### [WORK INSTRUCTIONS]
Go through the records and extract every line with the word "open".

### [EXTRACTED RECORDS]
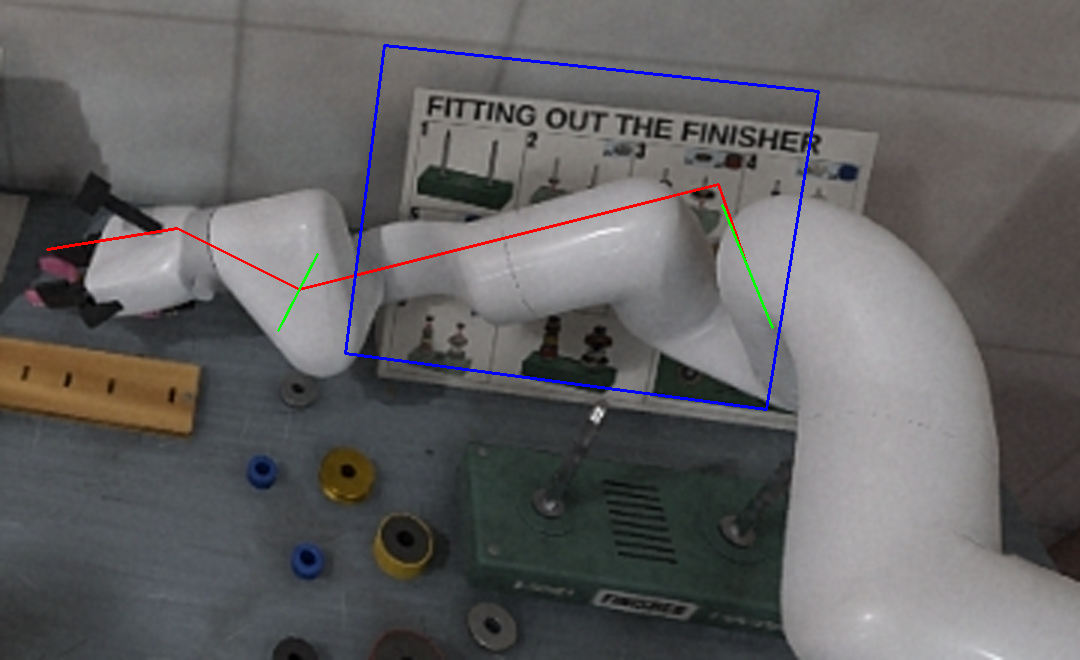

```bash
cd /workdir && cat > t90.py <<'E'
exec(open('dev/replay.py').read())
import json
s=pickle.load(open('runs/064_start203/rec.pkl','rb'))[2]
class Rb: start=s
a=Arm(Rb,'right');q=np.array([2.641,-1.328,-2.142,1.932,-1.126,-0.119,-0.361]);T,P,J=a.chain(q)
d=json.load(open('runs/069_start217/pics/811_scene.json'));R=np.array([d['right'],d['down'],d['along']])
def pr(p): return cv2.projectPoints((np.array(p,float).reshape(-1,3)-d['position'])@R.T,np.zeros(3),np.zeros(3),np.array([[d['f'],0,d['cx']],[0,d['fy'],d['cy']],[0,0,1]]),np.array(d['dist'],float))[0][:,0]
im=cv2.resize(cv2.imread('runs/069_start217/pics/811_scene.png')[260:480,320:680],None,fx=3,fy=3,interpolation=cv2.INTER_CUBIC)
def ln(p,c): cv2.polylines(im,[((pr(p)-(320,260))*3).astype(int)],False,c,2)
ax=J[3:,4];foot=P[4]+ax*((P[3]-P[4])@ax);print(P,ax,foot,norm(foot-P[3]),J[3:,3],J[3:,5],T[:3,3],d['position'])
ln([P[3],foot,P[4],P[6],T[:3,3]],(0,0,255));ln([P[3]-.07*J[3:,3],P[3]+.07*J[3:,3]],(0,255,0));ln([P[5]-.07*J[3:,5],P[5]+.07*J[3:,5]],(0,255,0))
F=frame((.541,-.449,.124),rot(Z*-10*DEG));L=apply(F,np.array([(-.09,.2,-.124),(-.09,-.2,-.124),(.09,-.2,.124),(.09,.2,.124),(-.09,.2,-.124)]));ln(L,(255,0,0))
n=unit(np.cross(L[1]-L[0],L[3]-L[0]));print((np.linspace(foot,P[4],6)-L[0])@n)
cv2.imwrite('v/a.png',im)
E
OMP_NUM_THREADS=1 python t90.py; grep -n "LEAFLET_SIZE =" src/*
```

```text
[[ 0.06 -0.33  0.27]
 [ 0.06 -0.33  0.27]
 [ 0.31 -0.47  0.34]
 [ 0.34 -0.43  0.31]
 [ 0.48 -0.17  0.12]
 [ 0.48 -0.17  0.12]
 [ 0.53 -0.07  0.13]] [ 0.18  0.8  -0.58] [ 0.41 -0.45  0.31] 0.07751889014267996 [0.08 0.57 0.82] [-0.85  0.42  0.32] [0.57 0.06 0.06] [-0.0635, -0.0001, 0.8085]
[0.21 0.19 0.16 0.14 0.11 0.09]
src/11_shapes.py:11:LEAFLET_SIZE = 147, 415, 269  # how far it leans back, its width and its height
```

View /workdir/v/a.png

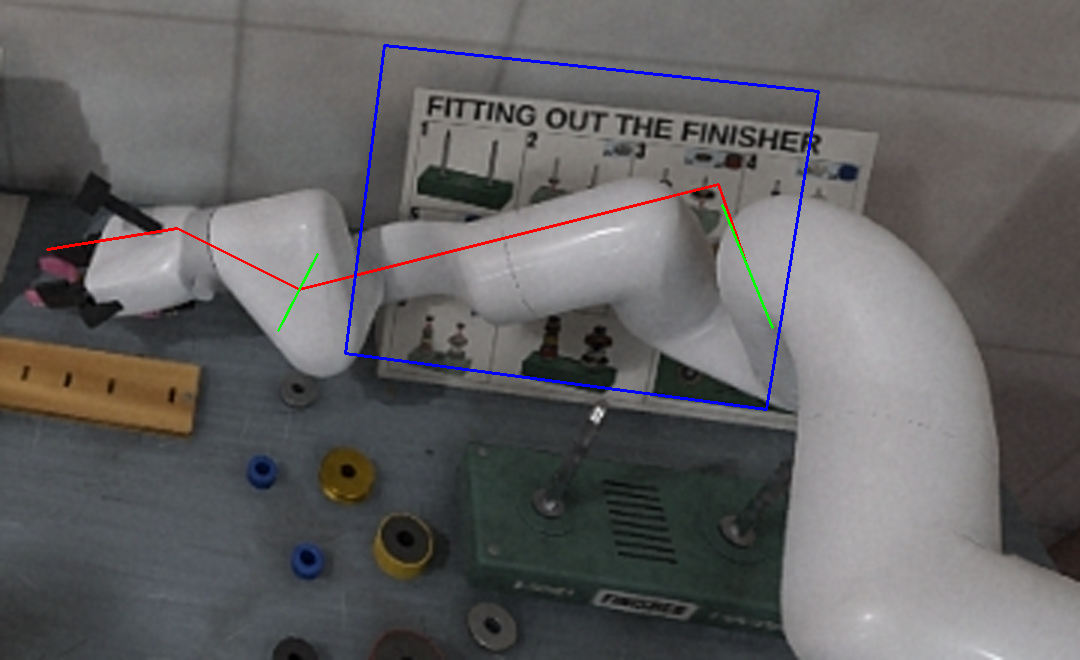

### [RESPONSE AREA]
exec(open('dev/replay.py').read())
s=pickle.load(open('runs/064_start203/rec.pkl','rb'))[2]
d=json.load(open('runs/069_start217/pics/811_scene.json'));R=np.array([d['right'],d['down'],d['along']])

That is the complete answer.